When I was twenty-four I had a stroke. It was in the right side of my brain, so my left side was affected. Initially, I was paralyzed, numb, barely able to speak, and blind in my left eye. This brain accident has completely changed my life in good ways and bad.
One of the great outcomes of surviving a stroke is that it has given me a confidence that I can get through any set-back. Sure, I get worried and upset but is it stroke bad? If no, I will be able to handle it. I also became my own best healthcare advocate. I speak up when something doesn’t feel right and I never let a doctor downplay my pain or concerns. I also found out how generous and caring my extended family can be. I truly feel the support and love I received helped my recovery.

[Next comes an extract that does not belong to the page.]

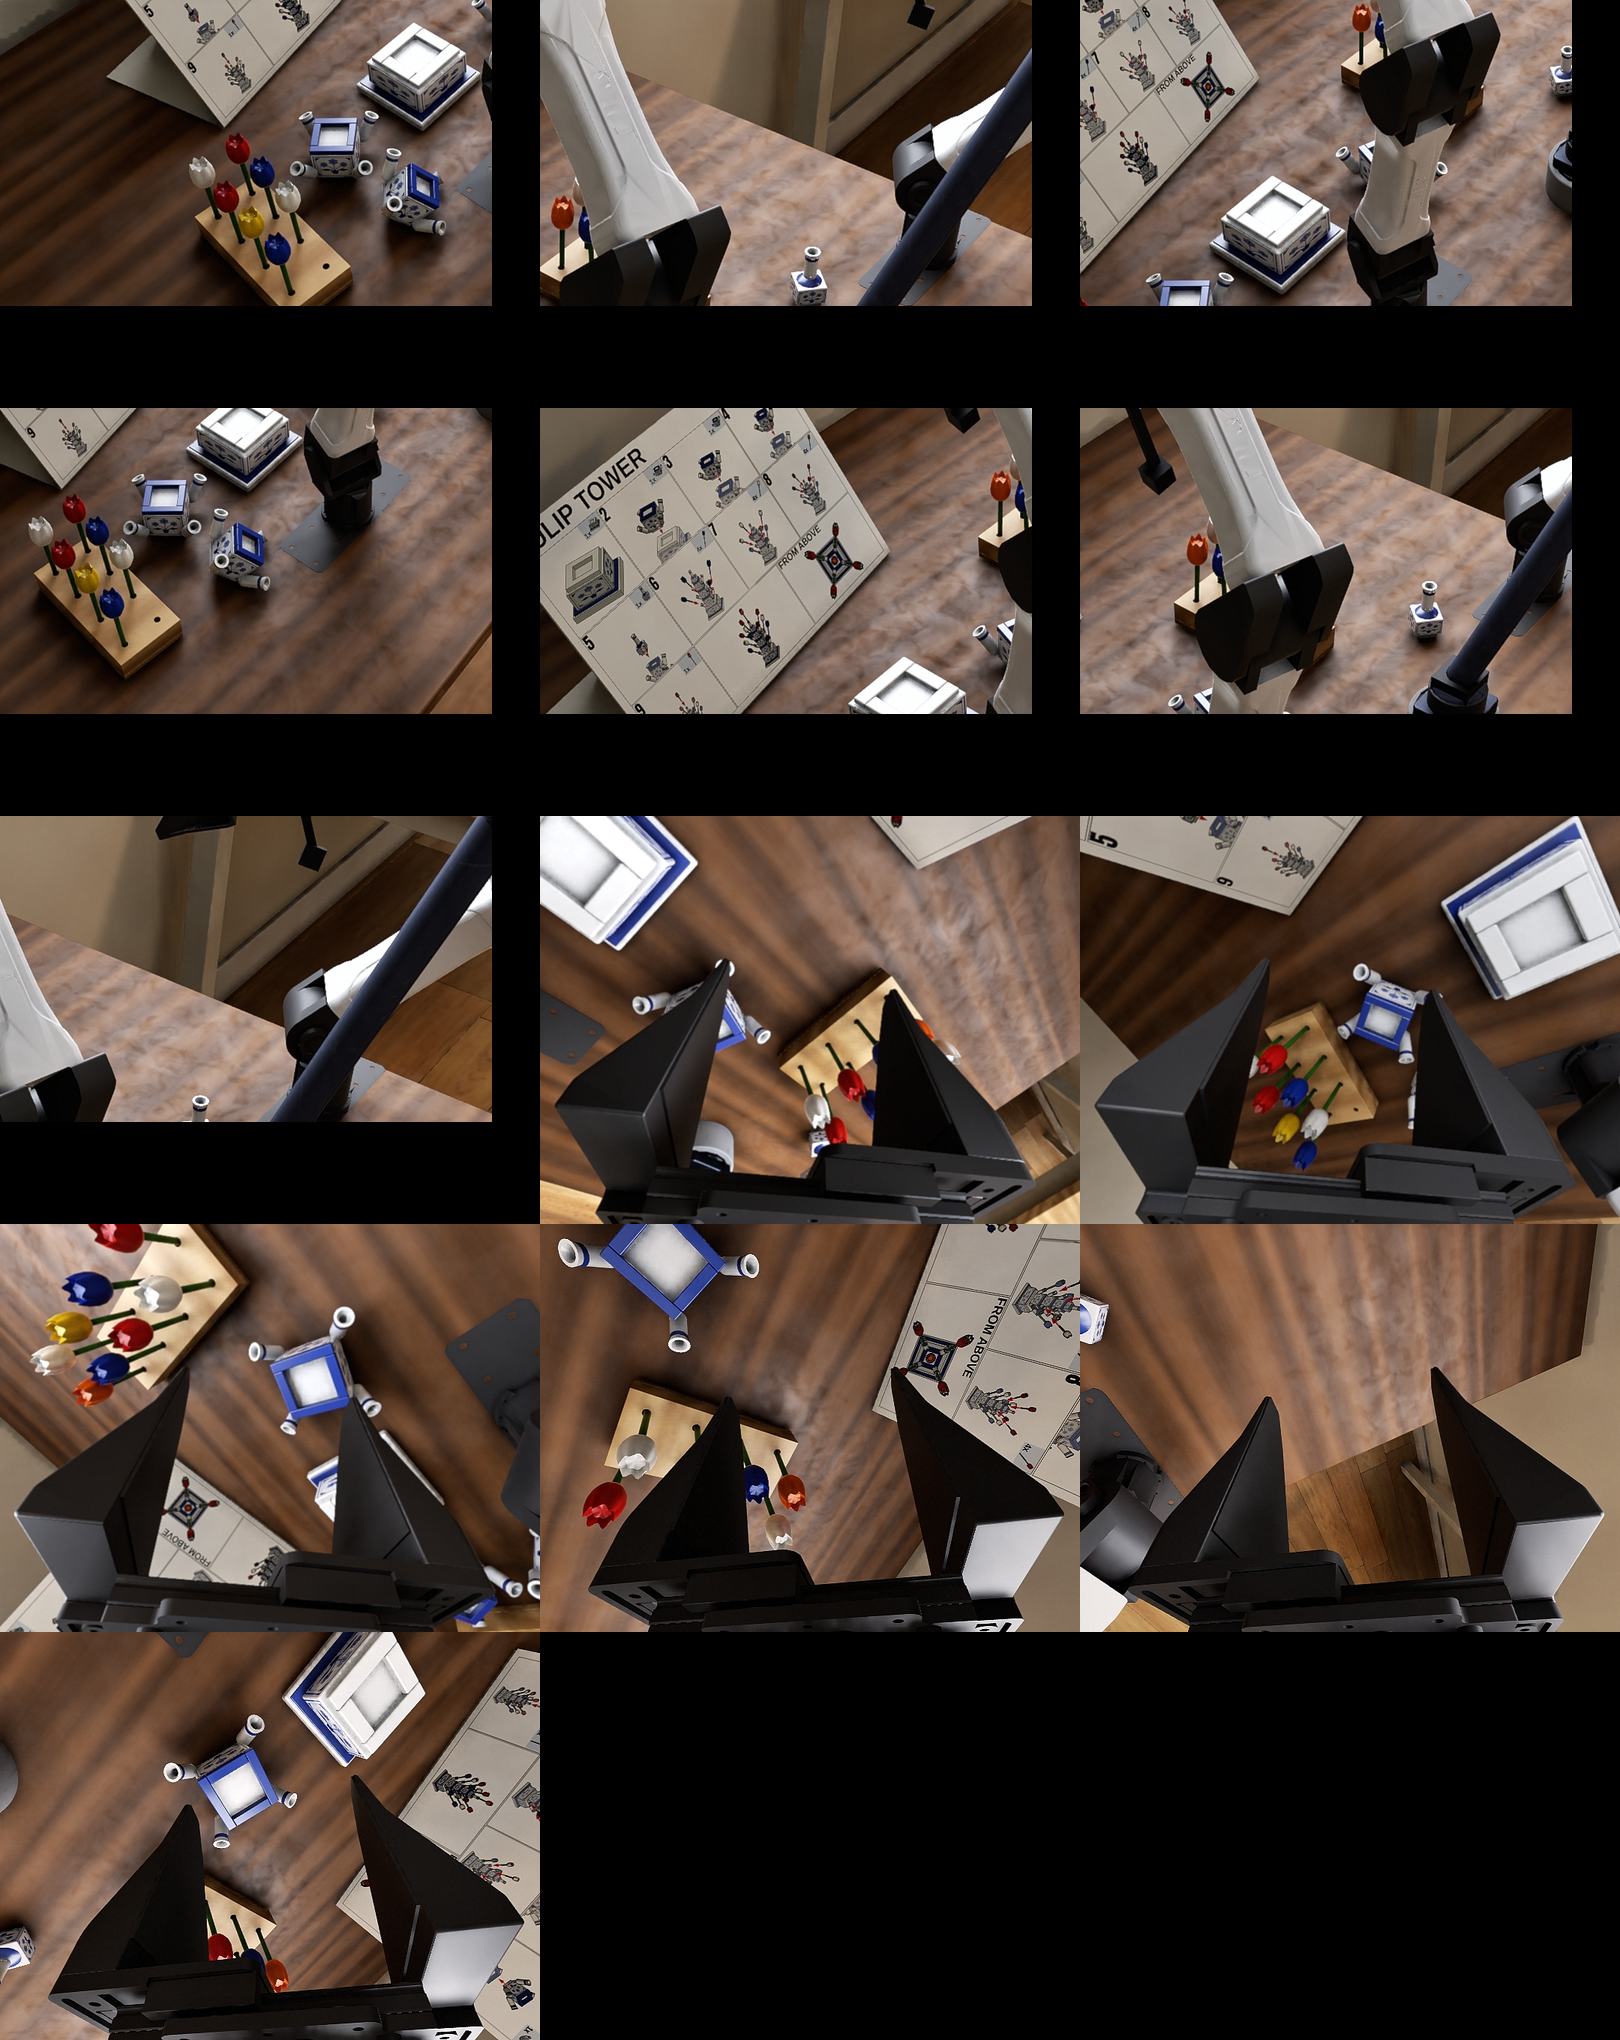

Of course the lingering deficits are a notch in the bad column. But I can pass as a regular person so that makes any struggles bearable. The feeling on my left side has not come completely back. I can feel impact and pain (eventually) anything more is gone. I have cut my left side without knowing it until I see a trail of blood. I burned my left ring finger when I didn’t notice a drop of grease fell on it. I have accidentally zipped up skin into a zipper and pinned my thumb in a dryer rack. So, I have to be hyper vigilant about Lefty. Also, my left shoulder is permanently out of socket due to my initial paralysis and muscles not pulling the joint back into place. Difficulties in learning have gotten better but I still have problems with testing situations, hearing something and understanding, memory is spottier too.
Another negative is my brain structure has completely changed. A change in structure means that brain chemistry is all screwed up so I’m on three types of medications; a SSRI, anticonvulsant, and ADD. When I say brain structure is completely changed, I do mean to include the new neural pathways my brain has built but I am also talking about the hole in my brain. Yup, whatever brain matter dies from lack of oxygen goes away. Nothing heals back; the brain just builds a detour.
Get me in a MRI, you can definitely tell I had a traumatic brain injury.
My uncle had a stroke Oct. 31, 2012 on the same exact side of the brain with a clot in the same artery. He is forty years older than when I had my stroke so his recovery has been a lot longer. I’m glad I have been able to be a resource to my family about what to expect. But there is also a bit of survivor’s guilt when I visit him and see his paralyzed left side. His speech and cognition is a lot better than mine at the same point in recovery. He is in his second rehab hospital and is scheduled to go home mid-February. Now, all the emotions are catching up with him and I think that’s good. But man it can be overwhelming! Realizing what happened to you, how close you came to dying, and trying to strike a balance between hope and realism is so, so familiar… I’m lucky to have had twelve years, medication, and really good therapy to share some perspective with him.
I have told him that with a near death experience, you suddenly realize you can die at any second. It’s like a veil of denial is lifted while everyone else is going on about their oblivious way. It takes a while to calm down the anxiety and awareness but eventually you get to join the oblivious ranks. It's sad to say but it's nice to know someone else who gets it.